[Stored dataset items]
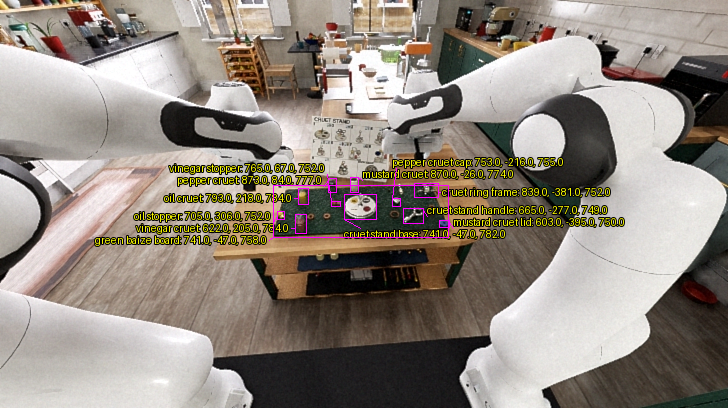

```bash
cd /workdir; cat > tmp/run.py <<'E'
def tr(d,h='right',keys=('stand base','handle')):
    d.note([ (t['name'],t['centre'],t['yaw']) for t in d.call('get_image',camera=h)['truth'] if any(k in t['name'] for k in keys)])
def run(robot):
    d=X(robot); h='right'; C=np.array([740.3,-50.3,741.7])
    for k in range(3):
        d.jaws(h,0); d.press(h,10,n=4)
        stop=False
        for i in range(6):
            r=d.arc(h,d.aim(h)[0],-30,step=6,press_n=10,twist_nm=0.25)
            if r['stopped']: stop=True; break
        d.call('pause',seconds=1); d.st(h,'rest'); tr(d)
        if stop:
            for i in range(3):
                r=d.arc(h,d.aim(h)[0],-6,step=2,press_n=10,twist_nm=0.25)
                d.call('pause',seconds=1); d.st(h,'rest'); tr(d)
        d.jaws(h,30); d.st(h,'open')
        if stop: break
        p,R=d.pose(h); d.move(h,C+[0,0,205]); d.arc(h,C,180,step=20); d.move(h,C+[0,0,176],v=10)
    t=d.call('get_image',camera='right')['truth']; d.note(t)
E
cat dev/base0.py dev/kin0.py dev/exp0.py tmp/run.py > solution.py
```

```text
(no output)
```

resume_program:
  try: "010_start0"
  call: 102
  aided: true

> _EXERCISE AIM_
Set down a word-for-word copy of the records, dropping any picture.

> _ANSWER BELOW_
```bash
cd /workdir; cat > tmp/run.py <<'E'
def tr(d,h='right',keys=('stand base','handle')):
    d.note([ (t['name'],t['centre'],t['yaw']) for t in d.call('get_image',camera=h)['truth'] if any(k in t['name'] for k in keys)])
def run(robot):
    d=X(robot); h='right'; C=np.array([740.3,-50.3,741.7])
    for k in range(3):
        d.jaws(h,0); d.press(h,10,n=4)
        stop=False
        for i in range(6):
            r=d.arc(h,d.aim(h)[0],-30,step=6,press_n=10,twist_nm=0.25)
            if r['stopped']: stop=True; break
        d.call('pause',seconds=1); d.st(h,'rest'); tr(d)
        if stop:
            for i in range(3):
                r=d.arc(h,d.aim(h)[0],-6,step=2,press_n=10,twist_nm=0.25)
                d.call('pause',seconds=1); d.st(h,'rest'); tr(d)
        d.jaws(h,30); d.st(h,'open')
        if stop: break
        p,R=d.pose(h); d.move(h,C+[0,0,205]); d.arc(h,C,180,step=20); d.move(h,C+[0,0,176],v=10)
    t=d.call('get_image',camera='right')['truth']; d.note(t)
E
cat dev/base0.py dev/kin0.py dev/exp0.py tmp/run.py > solution.py
```

```text
(no output)
```

resume_program:
  try: "010_start0"
  call: 102
  aided: true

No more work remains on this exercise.